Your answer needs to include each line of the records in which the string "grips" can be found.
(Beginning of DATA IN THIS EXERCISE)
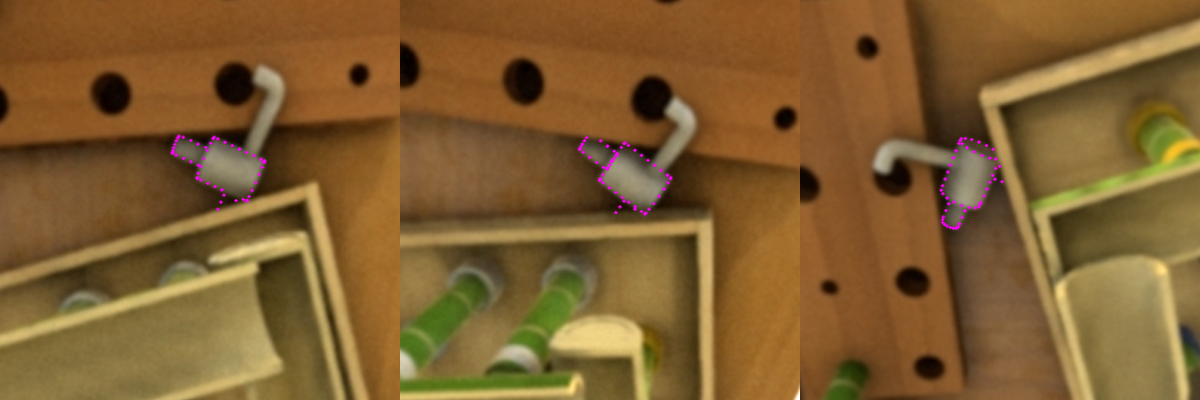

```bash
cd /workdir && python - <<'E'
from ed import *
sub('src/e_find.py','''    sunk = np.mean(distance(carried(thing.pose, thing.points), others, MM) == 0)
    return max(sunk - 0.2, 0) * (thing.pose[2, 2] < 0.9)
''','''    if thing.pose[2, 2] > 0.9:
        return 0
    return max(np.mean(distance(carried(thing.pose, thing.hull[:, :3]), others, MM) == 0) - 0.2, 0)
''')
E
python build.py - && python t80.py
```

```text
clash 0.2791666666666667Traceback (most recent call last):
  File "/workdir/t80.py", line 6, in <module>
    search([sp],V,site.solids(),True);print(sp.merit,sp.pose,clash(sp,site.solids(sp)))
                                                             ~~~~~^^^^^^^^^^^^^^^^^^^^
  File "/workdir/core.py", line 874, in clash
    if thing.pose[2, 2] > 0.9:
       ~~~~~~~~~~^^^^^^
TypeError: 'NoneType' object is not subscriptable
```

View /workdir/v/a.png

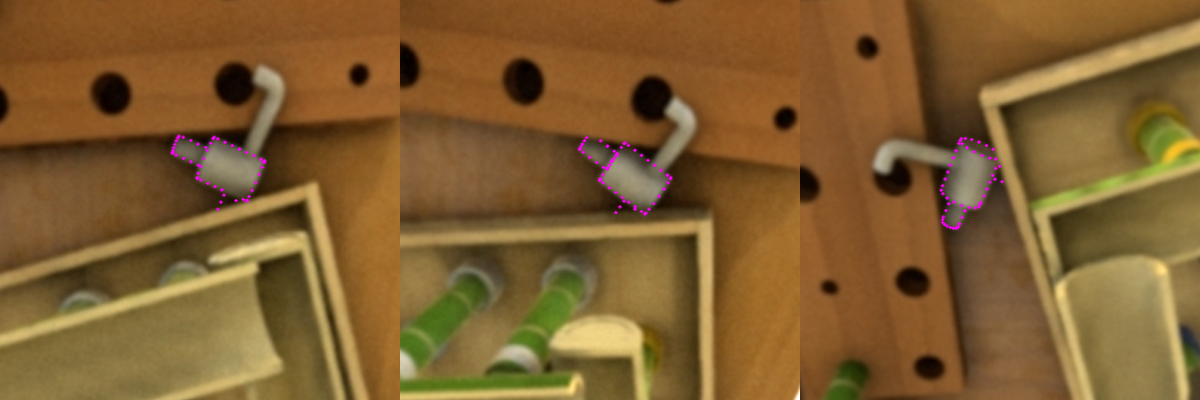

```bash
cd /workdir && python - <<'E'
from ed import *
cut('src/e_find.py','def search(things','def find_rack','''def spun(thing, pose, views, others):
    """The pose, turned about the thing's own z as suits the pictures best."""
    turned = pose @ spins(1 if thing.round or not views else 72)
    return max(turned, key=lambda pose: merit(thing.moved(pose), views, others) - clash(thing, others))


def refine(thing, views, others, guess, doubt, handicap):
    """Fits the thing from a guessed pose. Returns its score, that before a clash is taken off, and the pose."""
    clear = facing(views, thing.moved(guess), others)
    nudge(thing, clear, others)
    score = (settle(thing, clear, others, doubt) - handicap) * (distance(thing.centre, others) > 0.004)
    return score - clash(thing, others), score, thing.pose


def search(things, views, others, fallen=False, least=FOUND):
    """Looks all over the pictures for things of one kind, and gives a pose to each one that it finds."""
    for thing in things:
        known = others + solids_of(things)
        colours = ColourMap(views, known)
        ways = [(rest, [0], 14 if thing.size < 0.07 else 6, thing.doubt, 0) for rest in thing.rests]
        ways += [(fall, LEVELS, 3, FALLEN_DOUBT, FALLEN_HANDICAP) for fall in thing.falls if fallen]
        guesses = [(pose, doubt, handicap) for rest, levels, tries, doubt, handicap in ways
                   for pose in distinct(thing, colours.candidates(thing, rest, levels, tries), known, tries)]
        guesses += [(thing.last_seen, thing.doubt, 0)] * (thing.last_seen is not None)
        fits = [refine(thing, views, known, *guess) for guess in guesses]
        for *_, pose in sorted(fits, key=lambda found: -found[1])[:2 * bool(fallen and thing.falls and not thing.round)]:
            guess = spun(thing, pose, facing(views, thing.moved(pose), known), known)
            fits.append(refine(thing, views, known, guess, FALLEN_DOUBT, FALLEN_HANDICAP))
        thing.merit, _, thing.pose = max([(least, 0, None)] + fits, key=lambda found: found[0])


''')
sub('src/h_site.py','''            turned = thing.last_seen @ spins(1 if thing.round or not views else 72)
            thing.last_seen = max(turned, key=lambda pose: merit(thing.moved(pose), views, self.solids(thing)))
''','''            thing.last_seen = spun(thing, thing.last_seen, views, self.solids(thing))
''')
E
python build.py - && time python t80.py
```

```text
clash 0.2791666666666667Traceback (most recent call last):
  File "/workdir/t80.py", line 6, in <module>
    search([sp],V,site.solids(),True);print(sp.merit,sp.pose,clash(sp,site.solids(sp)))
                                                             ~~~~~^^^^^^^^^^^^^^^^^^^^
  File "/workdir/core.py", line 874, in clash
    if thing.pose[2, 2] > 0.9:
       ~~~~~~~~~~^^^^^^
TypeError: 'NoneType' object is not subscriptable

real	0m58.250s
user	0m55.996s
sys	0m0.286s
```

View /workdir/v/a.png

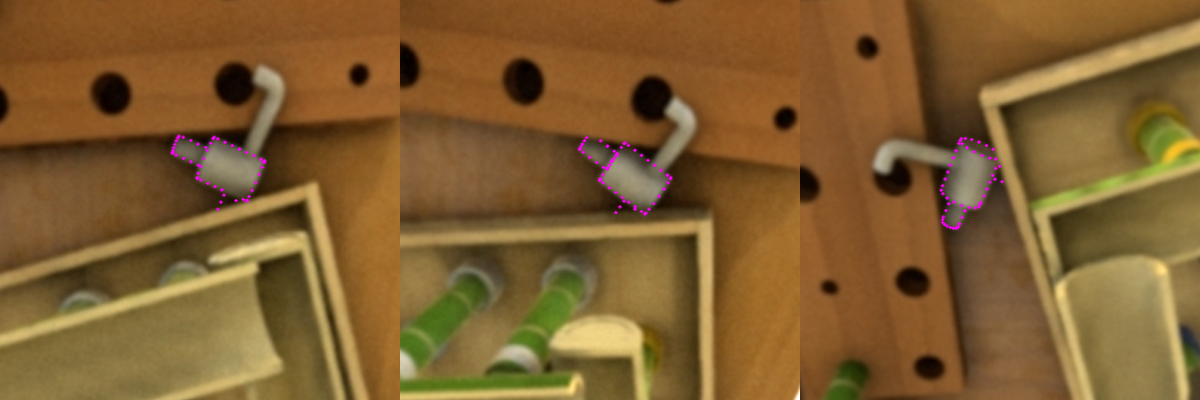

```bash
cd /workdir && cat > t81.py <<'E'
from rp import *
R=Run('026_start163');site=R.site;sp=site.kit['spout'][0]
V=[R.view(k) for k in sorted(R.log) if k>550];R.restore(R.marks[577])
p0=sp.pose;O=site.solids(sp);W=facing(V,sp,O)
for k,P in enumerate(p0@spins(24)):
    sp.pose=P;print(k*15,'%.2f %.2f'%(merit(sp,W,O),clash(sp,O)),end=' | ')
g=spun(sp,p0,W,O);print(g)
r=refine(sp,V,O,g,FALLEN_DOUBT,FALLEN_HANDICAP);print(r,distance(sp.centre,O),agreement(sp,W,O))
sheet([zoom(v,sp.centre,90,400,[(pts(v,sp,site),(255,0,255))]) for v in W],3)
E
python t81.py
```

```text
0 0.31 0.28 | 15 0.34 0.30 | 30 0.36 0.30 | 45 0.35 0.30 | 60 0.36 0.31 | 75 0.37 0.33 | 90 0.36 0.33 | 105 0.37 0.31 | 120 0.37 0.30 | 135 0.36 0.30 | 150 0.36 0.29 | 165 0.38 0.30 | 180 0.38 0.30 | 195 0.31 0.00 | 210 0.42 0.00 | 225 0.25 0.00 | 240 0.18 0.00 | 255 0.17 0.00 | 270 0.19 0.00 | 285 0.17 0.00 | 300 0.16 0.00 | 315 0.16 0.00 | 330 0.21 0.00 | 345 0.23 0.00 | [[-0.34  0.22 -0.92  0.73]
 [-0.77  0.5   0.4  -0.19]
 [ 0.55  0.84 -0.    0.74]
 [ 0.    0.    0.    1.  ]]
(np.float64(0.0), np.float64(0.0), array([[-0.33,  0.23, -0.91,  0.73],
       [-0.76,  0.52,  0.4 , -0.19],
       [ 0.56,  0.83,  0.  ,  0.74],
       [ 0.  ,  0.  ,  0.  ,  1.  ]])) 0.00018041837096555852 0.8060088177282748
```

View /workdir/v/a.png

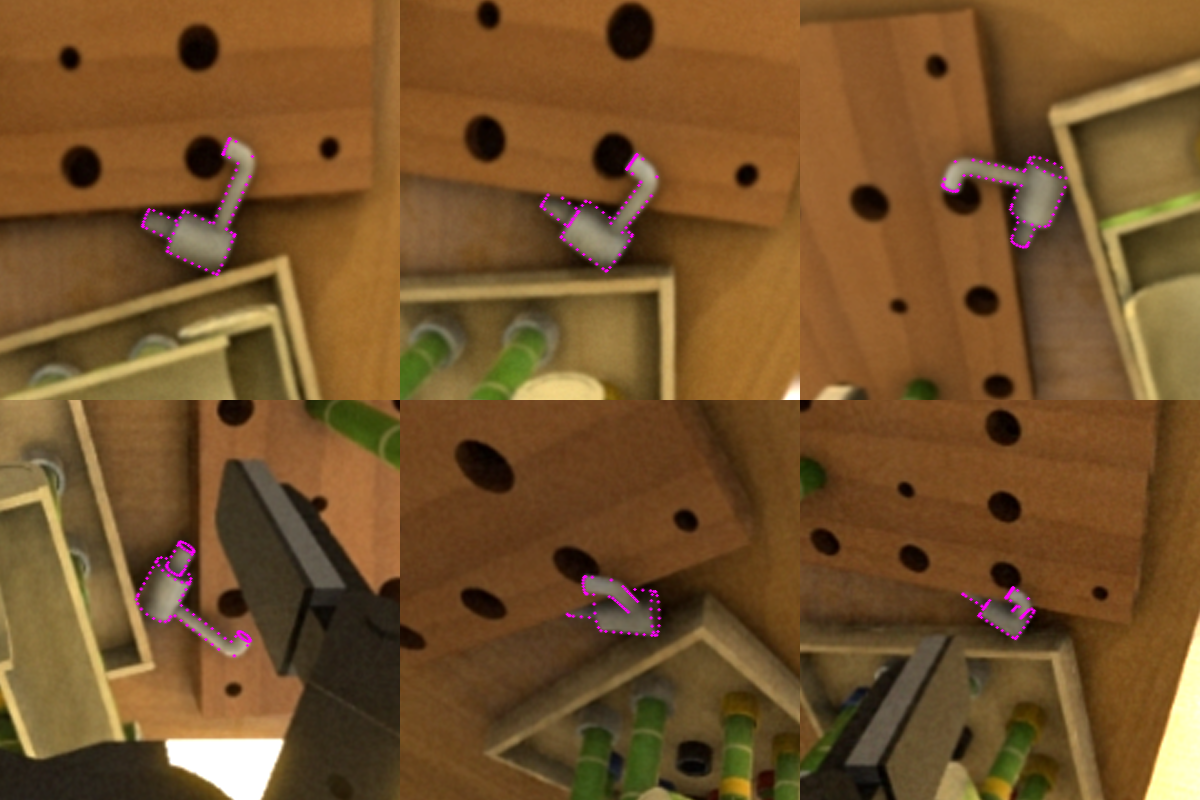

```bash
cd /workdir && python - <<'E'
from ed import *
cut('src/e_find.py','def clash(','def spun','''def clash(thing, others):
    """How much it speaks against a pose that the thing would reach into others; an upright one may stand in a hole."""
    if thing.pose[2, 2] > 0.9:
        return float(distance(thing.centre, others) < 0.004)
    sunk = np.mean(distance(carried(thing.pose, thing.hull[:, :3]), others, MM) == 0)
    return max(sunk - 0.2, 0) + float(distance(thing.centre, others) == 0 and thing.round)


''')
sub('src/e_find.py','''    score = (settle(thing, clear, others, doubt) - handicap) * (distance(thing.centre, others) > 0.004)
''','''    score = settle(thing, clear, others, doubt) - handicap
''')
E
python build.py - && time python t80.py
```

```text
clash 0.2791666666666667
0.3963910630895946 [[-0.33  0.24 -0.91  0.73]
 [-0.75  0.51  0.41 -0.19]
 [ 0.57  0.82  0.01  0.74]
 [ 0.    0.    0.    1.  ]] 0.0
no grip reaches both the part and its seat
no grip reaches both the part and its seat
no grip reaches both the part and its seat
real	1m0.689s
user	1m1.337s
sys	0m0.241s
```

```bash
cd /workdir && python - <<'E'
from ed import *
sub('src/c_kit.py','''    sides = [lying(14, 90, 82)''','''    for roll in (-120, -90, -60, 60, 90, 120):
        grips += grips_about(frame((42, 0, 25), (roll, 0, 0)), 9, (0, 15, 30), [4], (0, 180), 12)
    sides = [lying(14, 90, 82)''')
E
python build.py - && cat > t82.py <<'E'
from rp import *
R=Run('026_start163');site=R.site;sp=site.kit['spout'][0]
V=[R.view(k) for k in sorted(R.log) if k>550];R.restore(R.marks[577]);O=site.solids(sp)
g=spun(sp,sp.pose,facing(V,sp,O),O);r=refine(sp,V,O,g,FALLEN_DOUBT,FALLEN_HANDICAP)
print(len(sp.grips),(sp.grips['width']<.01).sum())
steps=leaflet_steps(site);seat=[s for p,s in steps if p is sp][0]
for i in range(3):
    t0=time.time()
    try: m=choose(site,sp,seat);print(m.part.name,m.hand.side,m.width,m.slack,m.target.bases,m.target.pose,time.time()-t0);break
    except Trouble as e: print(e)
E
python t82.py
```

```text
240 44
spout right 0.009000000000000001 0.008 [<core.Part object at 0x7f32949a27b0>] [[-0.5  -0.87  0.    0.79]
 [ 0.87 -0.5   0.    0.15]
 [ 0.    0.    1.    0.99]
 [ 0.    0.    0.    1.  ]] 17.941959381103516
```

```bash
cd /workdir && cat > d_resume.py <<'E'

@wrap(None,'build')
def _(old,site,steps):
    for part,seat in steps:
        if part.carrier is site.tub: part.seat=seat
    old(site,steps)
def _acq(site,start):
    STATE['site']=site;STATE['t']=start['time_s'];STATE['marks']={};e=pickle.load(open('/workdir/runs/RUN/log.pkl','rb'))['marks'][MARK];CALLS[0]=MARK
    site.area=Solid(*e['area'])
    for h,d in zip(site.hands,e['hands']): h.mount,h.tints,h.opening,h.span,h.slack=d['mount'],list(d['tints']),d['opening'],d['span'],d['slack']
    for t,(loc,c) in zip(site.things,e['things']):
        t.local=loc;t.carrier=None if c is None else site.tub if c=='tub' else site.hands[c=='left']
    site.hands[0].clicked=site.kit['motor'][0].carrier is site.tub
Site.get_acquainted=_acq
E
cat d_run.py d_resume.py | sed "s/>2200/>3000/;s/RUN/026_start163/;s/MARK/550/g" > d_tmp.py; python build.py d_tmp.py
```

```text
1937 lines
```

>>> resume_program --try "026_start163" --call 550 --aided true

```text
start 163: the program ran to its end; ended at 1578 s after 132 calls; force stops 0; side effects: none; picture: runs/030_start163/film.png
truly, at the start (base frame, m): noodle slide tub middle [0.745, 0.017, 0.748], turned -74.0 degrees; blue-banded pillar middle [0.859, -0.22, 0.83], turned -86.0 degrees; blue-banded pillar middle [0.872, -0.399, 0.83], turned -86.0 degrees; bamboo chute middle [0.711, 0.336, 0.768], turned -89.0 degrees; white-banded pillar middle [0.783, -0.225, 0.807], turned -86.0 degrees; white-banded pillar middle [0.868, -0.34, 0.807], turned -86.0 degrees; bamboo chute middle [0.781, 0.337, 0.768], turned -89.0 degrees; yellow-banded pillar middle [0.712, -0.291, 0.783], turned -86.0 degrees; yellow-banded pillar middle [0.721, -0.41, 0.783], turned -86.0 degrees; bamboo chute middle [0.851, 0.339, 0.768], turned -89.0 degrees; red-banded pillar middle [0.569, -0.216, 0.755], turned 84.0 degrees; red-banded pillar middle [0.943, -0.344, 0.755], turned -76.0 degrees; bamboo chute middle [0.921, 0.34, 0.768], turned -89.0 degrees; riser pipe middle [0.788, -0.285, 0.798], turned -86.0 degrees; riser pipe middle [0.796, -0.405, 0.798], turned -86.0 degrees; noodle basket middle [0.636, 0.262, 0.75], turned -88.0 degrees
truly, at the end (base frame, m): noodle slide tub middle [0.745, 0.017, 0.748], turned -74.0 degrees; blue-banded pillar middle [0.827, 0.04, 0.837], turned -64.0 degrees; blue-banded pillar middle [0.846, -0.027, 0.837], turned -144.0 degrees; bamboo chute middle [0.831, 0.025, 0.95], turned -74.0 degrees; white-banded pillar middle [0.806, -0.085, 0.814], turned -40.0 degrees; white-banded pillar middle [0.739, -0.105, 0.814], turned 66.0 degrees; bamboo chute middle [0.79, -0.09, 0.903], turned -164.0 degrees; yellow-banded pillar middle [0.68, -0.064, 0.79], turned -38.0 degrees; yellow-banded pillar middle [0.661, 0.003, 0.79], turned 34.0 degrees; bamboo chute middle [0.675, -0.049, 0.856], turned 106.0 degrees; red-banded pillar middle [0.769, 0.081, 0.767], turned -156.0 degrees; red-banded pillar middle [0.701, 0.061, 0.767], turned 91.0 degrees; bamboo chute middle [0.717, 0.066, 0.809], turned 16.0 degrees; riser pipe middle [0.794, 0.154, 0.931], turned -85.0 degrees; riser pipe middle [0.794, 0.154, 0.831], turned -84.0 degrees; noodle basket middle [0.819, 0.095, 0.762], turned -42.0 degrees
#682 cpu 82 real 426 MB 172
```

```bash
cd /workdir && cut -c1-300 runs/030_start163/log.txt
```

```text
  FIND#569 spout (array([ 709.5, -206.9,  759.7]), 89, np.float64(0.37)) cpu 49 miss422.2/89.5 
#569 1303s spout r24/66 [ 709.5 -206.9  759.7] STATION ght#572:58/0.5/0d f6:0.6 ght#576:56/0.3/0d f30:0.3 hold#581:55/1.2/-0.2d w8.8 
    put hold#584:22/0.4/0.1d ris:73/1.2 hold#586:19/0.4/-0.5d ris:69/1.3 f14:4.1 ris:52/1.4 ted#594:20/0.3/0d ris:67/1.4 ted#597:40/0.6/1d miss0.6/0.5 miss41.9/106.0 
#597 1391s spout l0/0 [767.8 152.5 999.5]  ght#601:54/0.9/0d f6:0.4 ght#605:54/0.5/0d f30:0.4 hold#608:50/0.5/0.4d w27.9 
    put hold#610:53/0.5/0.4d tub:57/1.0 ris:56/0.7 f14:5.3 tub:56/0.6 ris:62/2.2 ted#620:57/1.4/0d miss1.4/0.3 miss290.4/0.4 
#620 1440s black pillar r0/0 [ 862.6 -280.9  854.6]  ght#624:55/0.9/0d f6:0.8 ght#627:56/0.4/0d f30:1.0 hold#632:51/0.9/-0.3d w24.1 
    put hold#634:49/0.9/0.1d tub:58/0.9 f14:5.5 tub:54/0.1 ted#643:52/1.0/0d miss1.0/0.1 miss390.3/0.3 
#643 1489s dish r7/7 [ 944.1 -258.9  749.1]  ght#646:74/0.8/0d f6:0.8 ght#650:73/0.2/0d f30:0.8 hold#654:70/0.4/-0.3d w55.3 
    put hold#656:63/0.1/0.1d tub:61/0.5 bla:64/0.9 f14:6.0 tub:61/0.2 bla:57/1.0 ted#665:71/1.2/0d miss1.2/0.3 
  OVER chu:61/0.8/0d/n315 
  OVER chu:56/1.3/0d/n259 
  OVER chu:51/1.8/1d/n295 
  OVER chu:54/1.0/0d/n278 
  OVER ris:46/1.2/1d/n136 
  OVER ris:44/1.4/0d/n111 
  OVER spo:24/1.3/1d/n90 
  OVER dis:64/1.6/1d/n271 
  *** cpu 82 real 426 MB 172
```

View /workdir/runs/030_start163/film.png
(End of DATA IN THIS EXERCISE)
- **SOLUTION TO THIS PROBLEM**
        grips += grips_about(frame((42, 0, 25), (roll, 0, 0)), 9, (0, 15, 30), [4], (0, 180), 12)
print(len(sp.grips),(sp.grips['width']<.01).sum())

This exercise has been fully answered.